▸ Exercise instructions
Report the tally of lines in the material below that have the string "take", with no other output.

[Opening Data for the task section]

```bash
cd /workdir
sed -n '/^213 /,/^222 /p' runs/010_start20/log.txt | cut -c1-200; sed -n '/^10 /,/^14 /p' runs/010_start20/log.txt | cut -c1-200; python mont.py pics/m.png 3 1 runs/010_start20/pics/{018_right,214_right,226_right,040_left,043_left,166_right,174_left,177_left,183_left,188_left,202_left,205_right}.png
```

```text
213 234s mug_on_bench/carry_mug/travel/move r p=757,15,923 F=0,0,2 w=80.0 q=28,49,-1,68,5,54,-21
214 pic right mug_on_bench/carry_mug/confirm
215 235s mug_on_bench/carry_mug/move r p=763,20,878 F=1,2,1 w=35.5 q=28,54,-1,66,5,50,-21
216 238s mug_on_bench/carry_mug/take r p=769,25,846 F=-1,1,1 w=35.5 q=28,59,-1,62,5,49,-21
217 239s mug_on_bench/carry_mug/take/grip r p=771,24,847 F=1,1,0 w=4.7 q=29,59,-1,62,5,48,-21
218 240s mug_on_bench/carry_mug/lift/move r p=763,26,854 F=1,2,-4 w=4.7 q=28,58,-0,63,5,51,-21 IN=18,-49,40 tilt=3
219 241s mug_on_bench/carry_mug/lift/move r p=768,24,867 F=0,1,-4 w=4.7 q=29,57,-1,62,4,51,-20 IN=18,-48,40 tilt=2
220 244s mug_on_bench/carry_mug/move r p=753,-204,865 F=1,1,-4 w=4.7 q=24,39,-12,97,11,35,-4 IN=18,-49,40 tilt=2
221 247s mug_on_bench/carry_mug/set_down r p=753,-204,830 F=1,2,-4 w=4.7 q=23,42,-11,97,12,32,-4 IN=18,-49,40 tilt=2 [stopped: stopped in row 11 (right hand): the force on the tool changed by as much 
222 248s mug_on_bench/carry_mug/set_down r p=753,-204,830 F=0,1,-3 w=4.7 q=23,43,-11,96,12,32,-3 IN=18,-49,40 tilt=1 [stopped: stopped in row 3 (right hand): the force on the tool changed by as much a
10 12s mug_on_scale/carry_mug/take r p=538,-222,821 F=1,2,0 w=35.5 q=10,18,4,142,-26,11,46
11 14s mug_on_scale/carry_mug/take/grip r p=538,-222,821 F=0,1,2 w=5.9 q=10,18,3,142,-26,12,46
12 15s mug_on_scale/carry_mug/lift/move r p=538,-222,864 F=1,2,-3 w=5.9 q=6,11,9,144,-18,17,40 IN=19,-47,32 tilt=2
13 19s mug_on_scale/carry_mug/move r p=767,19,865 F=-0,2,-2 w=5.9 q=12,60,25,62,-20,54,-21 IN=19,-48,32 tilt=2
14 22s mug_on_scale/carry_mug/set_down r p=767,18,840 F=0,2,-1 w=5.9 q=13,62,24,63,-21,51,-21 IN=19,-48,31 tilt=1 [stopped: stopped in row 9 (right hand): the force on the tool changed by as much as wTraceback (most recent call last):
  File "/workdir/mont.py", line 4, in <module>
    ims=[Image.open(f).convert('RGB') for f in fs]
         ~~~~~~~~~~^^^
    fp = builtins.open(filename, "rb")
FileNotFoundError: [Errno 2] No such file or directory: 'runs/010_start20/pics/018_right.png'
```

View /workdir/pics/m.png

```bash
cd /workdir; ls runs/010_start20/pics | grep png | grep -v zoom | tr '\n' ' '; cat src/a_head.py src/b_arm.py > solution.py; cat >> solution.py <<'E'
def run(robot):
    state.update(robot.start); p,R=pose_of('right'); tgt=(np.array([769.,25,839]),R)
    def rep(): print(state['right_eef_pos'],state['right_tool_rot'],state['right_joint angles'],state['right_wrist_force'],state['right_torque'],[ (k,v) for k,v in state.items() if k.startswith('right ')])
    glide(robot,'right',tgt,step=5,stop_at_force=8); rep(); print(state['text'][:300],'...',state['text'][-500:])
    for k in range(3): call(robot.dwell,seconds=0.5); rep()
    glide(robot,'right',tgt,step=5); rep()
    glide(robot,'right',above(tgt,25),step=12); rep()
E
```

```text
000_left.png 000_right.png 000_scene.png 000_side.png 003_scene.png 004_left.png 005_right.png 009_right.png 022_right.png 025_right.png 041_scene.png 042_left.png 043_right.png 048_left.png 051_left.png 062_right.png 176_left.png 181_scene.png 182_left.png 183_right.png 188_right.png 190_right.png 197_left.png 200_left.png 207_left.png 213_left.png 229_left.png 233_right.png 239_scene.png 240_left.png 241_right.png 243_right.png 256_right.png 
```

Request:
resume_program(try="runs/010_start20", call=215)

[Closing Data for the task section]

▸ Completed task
4